Vehicle armored, but not victims

IT WAS just after 8 a.m., and kids stood at Bustleton and Bleigh avenues in Rhawnhurst, waiting for the bus. Merchants unlocked their doors, ready for a new business day. Gamblers hopped onto a chartered bus headed to the casinos.

In a parking lot nearby, a killer waited.

Armored-truck guards Joe Alullo and William Widmaier - lifelong friends and retired city cops - drove past unaware.

They pulled up to the Wachovia Bank in a white Loomis armored truck to service the automated teller machine, one of many routine stops they made every day at area ATMs.

The killer climbed out of his parked car and headed toward the bank. As he walked, he pulled on black gloves and palmed a black handgun. Surveillance cameras spotted him, but no one could stop him.

The ambush was over in seconds.

The gunman shot one guard, then quickly rounded the truck and opened fire on the other. Three bullets ripped into Alullo, penetrating his chest and abdomen. Widmaier was shot once on the left side of his chest.

As Alullo and Widmaier lay dying on the parking lot, the gunman fired at a third guard, the armored truck's driver, inside. That guard suffered minor wounds when the bulletproof window cracked and shards of glass grazed his left arm. He was treated and released at Frankford Hospital-Torresdale.

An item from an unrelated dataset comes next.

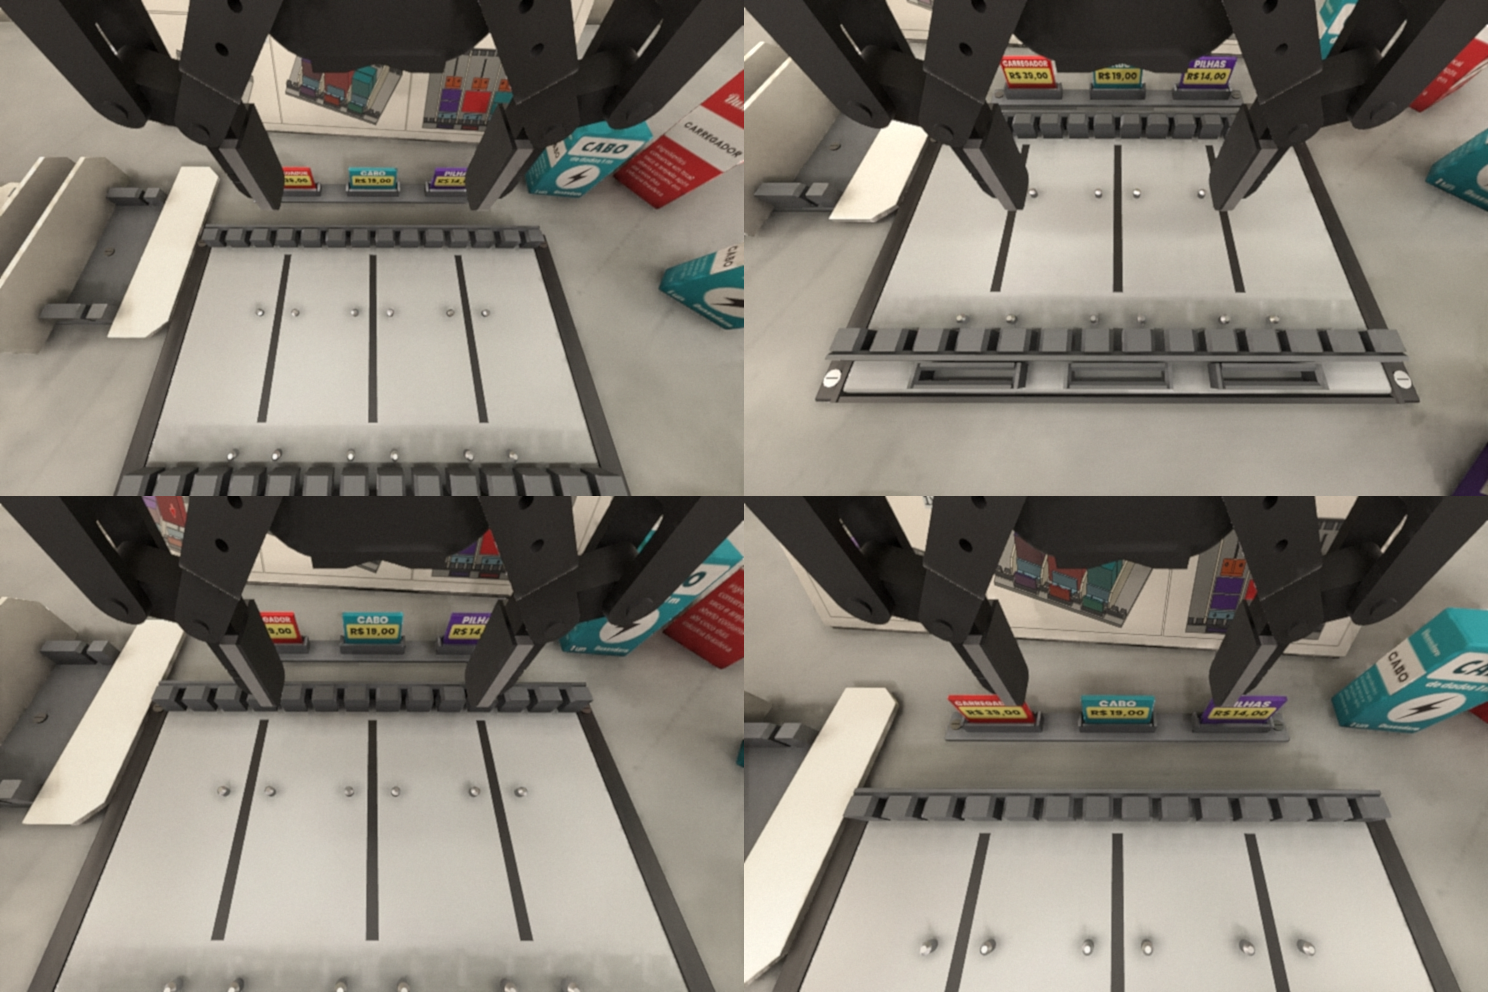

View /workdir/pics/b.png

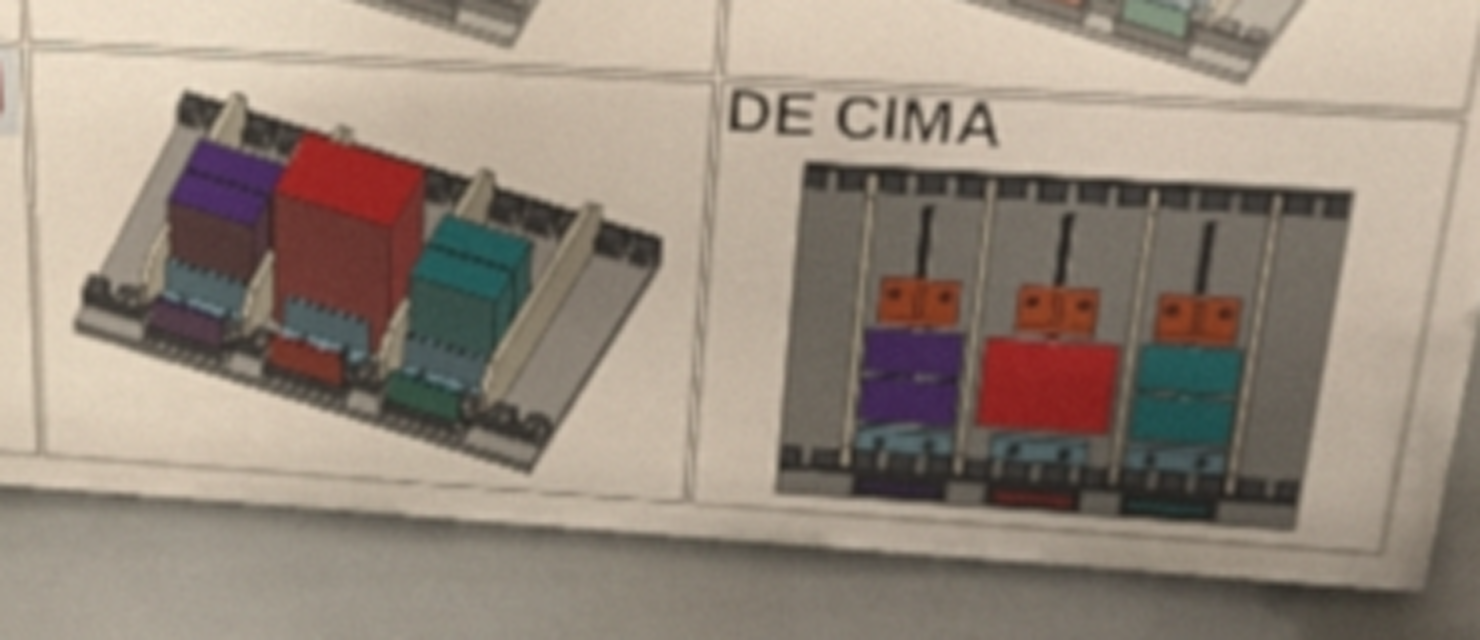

The killer, after grabbing a money bag, fled to his car nearby. Yesterday afternoon, police were still trying to determine how much money he had gotten away with. The brutal robbery left two families mourning lost loved ones and a scared community on edge as detectives scrambled to catch a calculating killer.

"We're looking for an armed and dangerous male who had no regard for human life," an angry police Commissioner Sylvester Johnson said at a news conference yesterday afternoon at police headquarters. "He never gave them a chance to give up the money. He basically just assassinated them."

Alullo and Widmaier never even made it to the hospital. They were pronounced dead at the scene. Neither was wearing a bulletproof vest - a decision that likely cost them their lives, law enforcement experts said.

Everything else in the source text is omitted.